A viagem começou por Moscovo (parte I)


A viagem começou por Moscovo e nunca pensei que esta cidade tivesse um ar antigo, diferente do que nós encontramos. Durante o caminho do aeroporto para a cidade vimos os milhares de prédios pré-fabricados mandados construir por Staline e que apresentam um aspecto envelhecido, mas quando chegamos a Moscovo o trânsito é infernal, circulam na cidade quatro milhões de carros todos os dias e só as enormes manchas verdes que existem (parques, jardins, arranjos florais, árvores nas ruas etc.) colmatam a poluição que este excesso de carros provoca. Esta capital da cultura no reinado de Ivan o Terrível (e era mesmo terrível), mudou para S. Petersburgo no século XVIII com Pedro o Grande, mas após a revolução de 1917 os novos donos do poder instauraram novamente a capital em Moscovo.
A Praça Vermelha é o centro de Moscovo e é linda, com o Mausoléu de Lenine, a Catedral de S. Basílio que é de uma beleza excepcional (aliás as igrejas ortodoxas impressionaram-me muito e positivamente, o ambiente de paz e espiritualidade que elas encerram convidam à oração). A rua Arbat, rua de comércio é uma zona pedonal cheia de matrioskas.«Uma matrioshka, matriochka ou matrioska (em russo матрёшка ou матрешка, Matryoshka) ou boneca russa é um brinquedo tradicional da Rússia, constituída por uma série de bonecas, feitas de diversos materiais, ainda que o mais frequente seja a madeira, que são colocadas umas dentro das outras, da maior (exterior) até a menor (a única que não é oca). A palavra provém do diminutivo do nome próprio Matryona.»
Todas as cidades russas importantes têm o seu Kremlin constituido por uma muralha onde dentro existem palácios e os zimbórios das catedrais, é como nós temos os nossos castelos, com as suas muralhas para protegerem as populações.
O metro de Moscovo é impressionante, Staline queria que o povo todos os dias quando fosse para o trabalho atravessasse um ambiente de palácio, e o metro é isso, ornamentado com colunas coríntias estilizadas, candelabros, esculturas, baixos relevos, é demais. É pena é que os desejos dos homens e a sua obra seja por vezes tão incoerente com a sua prática, como foi o caso de Staline que assassinou milhões.
Por hoje termino o meu relato, isto vai levar muitos dias. Amanhã começo com a nossa visita a Kolomenskoie.

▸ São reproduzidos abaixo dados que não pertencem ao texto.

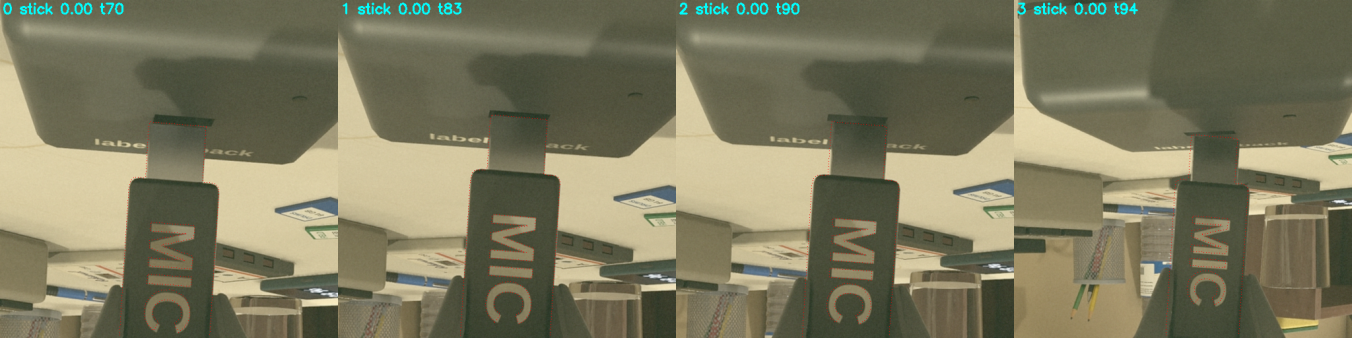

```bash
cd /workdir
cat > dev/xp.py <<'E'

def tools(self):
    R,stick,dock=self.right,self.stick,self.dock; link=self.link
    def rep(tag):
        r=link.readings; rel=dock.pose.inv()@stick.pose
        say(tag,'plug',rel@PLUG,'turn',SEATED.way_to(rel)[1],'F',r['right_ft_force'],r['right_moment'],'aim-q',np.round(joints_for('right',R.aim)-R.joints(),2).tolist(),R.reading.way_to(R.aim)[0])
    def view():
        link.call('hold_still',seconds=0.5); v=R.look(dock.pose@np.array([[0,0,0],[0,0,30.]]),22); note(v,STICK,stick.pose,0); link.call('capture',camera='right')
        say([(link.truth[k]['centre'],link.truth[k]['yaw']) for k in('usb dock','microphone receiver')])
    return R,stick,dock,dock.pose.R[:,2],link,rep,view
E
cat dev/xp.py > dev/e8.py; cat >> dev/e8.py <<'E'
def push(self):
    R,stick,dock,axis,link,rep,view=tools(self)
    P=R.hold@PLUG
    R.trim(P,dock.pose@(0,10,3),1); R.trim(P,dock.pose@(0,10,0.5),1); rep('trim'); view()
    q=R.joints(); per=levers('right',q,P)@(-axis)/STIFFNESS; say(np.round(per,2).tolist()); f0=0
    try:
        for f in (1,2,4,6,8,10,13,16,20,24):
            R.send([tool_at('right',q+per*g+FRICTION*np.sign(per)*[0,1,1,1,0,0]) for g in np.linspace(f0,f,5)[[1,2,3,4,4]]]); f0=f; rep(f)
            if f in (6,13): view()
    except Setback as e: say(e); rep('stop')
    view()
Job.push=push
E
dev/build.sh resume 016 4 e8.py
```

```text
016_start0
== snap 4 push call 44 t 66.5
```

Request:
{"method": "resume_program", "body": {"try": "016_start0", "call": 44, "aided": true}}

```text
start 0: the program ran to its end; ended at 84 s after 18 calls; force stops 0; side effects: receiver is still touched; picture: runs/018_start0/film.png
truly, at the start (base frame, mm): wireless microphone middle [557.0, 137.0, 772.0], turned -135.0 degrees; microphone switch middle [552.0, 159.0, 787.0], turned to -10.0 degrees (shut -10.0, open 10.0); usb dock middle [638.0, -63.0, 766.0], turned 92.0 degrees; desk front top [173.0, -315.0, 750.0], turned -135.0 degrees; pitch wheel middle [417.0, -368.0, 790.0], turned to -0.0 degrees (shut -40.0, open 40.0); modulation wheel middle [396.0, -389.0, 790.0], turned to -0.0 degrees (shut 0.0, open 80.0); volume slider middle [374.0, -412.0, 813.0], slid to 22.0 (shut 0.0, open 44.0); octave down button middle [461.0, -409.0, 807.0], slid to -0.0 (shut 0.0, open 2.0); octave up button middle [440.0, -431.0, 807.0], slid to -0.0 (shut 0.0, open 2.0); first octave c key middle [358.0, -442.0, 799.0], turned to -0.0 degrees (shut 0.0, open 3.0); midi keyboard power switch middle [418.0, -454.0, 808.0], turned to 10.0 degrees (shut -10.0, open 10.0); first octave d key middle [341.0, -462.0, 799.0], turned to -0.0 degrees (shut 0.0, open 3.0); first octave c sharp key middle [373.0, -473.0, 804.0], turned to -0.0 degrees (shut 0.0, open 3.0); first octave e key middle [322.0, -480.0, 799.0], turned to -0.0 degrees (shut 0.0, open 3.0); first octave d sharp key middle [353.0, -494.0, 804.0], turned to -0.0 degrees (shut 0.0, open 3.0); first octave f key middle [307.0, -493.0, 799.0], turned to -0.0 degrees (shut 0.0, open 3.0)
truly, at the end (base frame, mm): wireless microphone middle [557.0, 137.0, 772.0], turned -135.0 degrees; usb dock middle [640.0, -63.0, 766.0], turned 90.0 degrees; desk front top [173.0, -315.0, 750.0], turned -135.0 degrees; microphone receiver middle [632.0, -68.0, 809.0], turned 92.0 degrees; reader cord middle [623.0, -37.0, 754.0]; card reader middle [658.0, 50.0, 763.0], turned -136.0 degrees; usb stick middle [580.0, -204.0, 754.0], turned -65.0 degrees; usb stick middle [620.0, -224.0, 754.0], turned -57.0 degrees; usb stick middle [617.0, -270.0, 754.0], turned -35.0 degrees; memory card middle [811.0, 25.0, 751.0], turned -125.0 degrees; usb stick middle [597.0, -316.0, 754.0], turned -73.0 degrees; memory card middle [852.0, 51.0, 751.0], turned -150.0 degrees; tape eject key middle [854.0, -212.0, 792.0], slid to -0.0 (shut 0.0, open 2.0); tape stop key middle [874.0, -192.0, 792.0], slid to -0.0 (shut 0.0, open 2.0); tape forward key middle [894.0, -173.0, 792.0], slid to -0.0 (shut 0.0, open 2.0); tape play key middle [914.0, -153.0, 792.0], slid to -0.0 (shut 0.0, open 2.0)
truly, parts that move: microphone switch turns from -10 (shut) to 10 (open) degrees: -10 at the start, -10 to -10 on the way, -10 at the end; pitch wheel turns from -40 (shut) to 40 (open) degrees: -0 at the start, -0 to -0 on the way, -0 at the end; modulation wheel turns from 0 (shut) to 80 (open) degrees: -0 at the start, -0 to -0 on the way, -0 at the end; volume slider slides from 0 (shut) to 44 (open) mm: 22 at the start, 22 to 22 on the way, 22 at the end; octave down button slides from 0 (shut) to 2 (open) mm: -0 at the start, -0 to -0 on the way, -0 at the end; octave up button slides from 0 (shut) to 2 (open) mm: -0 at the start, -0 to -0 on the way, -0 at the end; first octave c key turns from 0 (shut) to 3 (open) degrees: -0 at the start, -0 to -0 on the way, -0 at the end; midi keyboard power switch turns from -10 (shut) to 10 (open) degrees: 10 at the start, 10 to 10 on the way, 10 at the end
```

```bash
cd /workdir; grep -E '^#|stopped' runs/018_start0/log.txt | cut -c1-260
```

segunda-feira, 3 de agosto de 2009

Cheguei, arrasada mas cheguei. A viagem que realizei foi emocionante, foi talvez das viagens mais importantes da minha vida.


Estas viagens devem ser feitas assim como nós fizemos de modo a que seja acrescentada à nossa vida uma compreensão mais profunda do mundo em que vivemos. Nesta viagem eu fiquei a compreender de forma definitiva um parte significativa da história do século XX. Tenho tanto e tanto para contar que tem de ser por capítulos. Como apanhei uma constipação grande devido ao ar condicionado (não foi virus nenhum, descansem) e amanhã faço um exame de rotina, tenho de descansar, mas estarei pela tarde a relatar a minha aventura na Rússia.
Deixo-vos uma imagem do túmulo do camarada Lenine na Praça Vermelha que eu julgava ser maior do que é, para aguçar o apetite.